L'avancée la plus significative, et la plus porteuse d'espoir, nous vient des Universités : les femmes représentent aujourd'hui 60 % des effectifs des établissements d’enseignement supérieur, et jusqu'à 62 % dans certaines grandes Écoles. C'est une révolution silencieuse, dont les effets sur la société marocaine devraient être transformateurs. Ils devraient, car la réalité du marché de l'emploi raconte une autre histoire.

Le paradoxe marocain : des diplômées, mais pas des égales

Les données du Haut-Commissariat au Plan sont sans ambiguïté : les taux d'activité et d'emploi des femmes restent structurellement inférieurs à ceux des hommes, et l'écart ne se comble pas. Comment expliquer qu'une société qui forme autant de femmes qualifiées continue de les maintenir à l'écart des sphères de décision et de production ? La réponse ne se trouve pas dans les statistiques, elle réside dans ce que les statistiques ne mesurent pas.

Car derrière les chiffres, il y a des attitudes. Des comportements qui invisibilisent. Des plafonds de verre que l'on ne nomme pas. Des cultures organisationnelles qui tolèrent l'excellence féminine à condition qu'elle reste à sa place. Cette part immergée de l'iceberg, les inégalités structurelles de traitement, les biais inconscients, les formes ordinaires de discrimination, n'est ni comptabilisée ni sanctionnée. Elle traduit pourtant le malaise profond d'une société où une certaine conception de la masculinité continue de s'ériger en norme, au détriment des droits et de la dignité des femmes.

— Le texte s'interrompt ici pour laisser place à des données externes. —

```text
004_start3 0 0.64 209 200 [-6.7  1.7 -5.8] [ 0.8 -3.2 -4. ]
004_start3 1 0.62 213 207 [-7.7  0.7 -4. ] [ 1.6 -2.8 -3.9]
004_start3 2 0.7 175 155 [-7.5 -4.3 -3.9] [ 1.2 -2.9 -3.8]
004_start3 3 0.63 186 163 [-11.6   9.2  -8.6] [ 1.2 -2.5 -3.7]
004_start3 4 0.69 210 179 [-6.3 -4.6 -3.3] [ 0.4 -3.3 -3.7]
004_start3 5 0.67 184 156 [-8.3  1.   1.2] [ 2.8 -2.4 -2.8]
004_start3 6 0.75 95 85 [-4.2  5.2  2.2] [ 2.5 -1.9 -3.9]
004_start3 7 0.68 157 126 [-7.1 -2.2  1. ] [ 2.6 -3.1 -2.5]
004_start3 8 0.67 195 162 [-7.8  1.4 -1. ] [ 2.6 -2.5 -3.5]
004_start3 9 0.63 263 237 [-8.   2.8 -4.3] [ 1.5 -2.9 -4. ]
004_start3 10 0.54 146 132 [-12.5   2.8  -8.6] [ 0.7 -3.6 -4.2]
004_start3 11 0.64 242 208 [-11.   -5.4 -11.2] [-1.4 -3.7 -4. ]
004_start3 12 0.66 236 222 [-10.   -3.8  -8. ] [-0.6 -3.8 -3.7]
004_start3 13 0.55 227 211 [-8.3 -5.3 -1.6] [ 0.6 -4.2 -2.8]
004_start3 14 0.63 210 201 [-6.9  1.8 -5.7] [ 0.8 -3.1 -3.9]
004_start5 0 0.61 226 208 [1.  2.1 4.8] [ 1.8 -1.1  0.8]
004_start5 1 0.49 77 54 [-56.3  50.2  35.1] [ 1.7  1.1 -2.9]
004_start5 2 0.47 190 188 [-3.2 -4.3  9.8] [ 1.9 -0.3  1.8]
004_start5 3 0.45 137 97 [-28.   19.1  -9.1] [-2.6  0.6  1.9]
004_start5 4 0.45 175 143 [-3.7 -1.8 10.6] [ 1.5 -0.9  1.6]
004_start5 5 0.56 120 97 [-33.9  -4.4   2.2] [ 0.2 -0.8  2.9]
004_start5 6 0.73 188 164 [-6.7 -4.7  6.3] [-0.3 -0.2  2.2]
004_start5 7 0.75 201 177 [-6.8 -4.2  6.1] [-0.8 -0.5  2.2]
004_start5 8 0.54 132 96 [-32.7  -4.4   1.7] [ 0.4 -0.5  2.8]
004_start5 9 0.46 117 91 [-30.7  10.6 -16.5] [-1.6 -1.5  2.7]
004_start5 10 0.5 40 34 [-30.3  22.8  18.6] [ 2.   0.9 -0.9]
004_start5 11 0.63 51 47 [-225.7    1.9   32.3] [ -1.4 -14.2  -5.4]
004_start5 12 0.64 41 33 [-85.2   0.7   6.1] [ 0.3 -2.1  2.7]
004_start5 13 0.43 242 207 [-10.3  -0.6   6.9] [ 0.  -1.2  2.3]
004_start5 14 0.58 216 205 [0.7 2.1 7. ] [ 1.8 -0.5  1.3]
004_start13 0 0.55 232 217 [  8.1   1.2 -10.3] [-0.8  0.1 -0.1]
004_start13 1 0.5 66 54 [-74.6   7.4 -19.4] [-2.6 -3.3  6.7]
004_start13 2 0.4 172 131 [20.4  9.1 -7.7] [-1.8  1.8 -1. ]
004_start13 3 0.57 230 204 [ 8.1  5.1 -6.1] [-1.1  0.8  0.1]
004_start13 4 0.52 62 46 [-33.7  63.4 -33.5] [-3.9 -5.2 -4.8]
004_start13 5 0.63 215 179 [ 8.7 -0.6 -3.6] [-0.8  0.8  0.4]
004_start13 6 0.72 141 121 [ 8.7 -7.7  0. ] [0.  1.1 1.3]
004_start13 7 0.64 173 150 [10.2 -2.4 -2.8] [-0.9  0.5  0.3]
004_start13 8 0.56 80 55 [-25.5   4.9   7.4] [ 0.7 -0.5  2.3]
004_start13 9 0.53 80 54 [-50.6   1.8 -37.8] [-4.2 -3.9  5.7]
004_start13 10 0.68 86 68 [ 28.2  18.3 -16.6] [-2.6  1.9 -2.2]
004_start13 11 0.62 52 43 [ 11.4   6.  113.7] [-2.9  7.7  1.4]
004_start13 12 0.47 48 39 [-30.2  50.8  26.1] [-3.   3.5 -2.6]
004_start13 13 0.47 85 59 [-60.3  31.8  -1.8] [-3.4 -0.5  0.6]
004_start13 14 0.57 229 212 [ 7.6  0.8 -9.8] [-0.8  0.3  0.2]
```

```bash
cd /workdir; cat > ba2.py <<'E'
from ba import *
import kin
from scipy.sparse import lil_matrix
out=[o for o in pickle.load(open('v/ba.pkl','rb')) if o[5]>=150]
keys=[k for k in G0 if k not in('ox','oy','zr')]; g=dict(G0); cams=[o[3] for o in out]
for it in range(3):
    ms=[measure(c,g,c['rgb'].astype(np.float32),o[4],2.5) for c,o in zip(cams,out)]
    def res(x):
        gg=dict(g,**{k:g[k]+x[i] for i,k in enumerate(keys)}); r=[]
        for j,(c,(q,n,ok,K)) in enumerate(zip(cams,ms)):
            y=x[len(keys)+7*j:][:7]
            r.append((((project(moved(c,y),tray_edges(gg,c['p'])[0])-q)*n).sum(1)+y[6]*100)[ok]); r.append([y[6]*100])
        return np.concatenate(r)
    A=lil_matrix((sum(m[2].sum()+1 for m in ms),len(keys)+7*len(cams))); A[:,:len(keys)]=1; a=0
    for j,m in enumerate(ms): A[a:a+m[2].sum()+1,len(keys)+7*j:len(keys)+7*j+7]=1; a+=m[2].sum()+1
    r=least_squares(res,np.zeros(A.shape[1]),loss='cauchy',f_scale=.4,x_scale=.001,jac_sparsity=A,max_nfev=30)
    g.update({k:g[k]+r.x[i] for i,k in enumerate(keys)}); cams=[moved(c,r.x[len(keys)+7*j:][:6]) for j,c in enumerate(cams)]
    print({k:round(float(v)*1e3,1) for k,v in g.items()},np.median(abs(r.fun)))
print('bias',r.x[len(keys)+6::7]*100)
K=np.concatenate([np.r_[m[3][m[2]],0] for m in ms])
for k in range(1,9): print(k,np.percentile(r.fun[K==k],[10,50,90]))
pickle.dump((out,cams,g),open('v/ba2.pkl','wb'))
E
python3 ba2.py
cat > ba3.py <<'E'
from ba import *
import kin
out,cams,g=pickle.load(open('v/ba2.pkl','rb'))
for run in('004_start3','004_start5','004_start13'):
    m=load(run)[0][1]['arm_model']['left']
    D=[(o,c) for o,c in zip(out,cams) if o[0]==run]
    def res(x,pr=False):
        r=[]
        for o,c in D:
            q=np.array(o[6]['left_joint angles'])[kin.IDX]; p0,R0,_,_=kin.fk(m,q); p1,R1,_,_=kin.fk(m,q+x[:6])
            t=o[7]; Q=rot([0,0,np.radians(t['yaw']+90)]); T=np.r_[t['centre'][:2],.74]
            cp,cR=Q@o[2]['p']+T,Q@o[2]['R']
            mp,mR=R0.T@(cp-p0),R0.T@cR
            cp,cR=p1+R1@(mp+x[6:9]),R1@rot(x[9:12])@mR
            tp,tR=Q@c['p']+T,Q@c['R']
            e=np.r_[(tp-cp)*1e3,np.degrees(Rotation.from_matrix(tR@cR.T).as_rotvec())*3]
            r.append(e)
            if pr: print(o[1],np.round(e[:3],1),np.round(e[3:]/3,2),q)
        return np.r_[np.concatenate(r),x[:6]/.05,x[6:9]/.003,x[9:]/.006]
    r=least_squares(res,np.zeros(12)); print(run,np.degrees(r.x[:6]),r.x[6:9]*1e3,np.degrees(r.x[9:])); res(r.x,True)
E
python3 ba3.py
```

La présence ne traduit pas forcément l'égalité

La représentation croissante des femmes dans les sphères politiques, économiques et législatives est un acquis indéniable. Néanmoins, il est légitime de s’interroger sur l’impact sur les politiques publiques. Cette représentation a-t-elle généré des budgets sensibles à l'égalité, des réformes structurelles qui améliorent concrètement la vie des Marocaines les plus vulnérables ? Le bilan est contrasté. Des avancées existent, la budgétisation sensible au genre, initiée dès les années 2000, place le Maroc en position pionnière sur le continent africain. Mais leur traduction en impacts mesurables sur le terrain reste insuffisante et inégale.

Car une fracture demeure, profonde et largement invisibilisée. Des femmes sans voix et sans protection continuent de porter le poids d'un système qui n'a pas encore intégré leurs réalités dans ses priorités. Les cueilleuses de fraises, les travailleuses du secteur informel, qui représentent une part considérable de la main-d'œuvre féminine marocaine, exercent une activité économique réelle, souvent vitale pour leurs foyers, sans droits effectifs ni représentation collective. 

Ce n'est pas la présence des femmes dans les institutions qu'il faut remettre en cause, c'est l'absence de continuité entre cette présence et les politiques qui atteignent celles qui en ont le plus besoin. L'égalité ne peut rester un horizon réservé aux femmes qui ont déjà franchi les portes du pouvoir.

L'égalité réelle doit embrasser l’ensemble des citoyennes. Elle se loge dans les champs de fraises, dans les marchés informels, dans les foyers où des femmes travaillent sans être comptées — et gouvernent sans être écoutées.

Le Code de la famille : la réforme qui n'attend plus

La pierre angulaire de l'égalité hommes/femmes au Maroc reste le Code de la famille. Sa réforme, pourtant annoncée, demeure suspendue. Les voix de la société civile qui la portent se sont progressivement étiolées.

L'article 19 de la Constitution de 2011 est sans équivoque : il consacre l'égalité des sexes en droits et libertés. Quinze ans après son adoption, sa mise en œuvre effective reste inachevée. L’aboutissement des réformes législatives sont le gage et l'expression d'une conviction nationale qu'une société juste ne peut prospérer durablement en sacrifiant la dignité de la moitié de ses membres.

Ce dont le Maroc a besoin

Le Maroc a besoin d'une renaissance de la société civile, plurielle et exigeante. Il a besoin de jeunes, femmes et hommes, qui refusent l'idée que l'égalité est un luxe ou une importation culturelle étrangère. Car investir dans les droits des femmes, c'est investir dans la cohésion sociale, dans la croissance économique et dans la confiance des citoyens envers leur État.

 

Ce 8 mars, ne nous contentons pas de célébrer, exigeons.